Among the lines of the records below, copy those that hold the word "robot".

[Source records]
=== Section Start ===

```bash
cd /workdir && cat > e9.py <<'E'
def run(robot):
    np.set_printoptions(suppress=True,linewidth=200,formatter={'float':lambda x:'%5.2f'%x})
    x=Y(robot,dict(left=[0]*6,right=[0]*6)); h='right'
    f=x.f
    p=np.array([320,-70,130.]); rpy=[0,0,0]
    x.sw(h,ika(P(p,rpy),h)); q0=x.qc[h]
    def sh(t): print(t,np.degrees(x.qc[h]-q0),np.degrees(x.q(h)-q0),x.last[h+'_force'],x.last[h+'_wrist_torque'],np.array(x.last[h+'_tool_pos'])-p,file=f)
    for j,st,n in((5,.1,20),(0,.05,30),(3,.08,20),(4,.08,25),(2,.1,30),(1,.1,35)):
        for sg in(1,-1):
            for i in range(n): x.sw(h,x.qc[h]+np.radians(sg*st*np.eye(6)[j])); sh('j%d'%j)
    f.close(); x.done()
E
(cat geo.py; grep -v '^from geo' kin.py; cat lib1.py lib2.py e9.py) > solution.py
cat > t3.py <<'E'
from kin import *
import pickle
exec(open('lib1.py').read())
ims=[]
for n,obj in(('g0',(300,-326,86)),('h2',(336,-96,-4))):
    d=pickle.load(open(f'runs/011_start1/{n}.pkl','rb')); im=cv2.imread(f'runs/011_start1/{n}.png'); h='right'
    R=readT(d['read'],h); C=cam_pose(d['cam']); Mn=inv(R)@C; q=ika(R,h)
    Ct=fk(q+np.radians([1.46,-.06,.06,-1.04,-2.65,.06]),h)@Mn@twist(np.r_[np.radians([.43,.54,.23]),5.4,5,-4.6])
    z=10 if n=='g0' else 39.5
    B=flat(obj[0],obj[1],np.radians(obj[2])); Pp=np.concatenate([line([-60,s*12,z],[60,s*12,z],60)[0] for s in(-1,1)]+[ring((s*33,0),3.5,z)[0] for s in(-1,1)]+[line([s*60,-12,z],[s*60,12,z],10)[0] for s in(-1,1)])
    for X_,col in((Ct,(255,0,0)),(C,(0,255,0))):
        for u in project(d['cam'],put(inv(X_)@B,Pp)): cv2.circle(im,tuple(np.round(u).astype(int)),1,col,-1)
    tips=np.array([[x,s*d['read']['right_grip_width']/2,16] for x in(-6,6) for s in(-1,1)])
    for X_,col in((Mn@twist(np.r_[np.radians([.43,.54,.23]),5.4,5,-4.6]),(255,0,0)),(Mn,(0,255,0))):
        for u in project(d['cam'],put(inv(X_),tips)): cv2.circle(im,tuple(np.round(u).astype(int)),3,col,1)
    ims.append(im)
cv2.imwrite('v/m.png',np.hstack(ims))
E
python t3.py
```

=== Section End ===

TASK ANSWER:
def run(robot):
    x=Y(robot,dict(left=[0]*6,right=[0]*6)); h='right'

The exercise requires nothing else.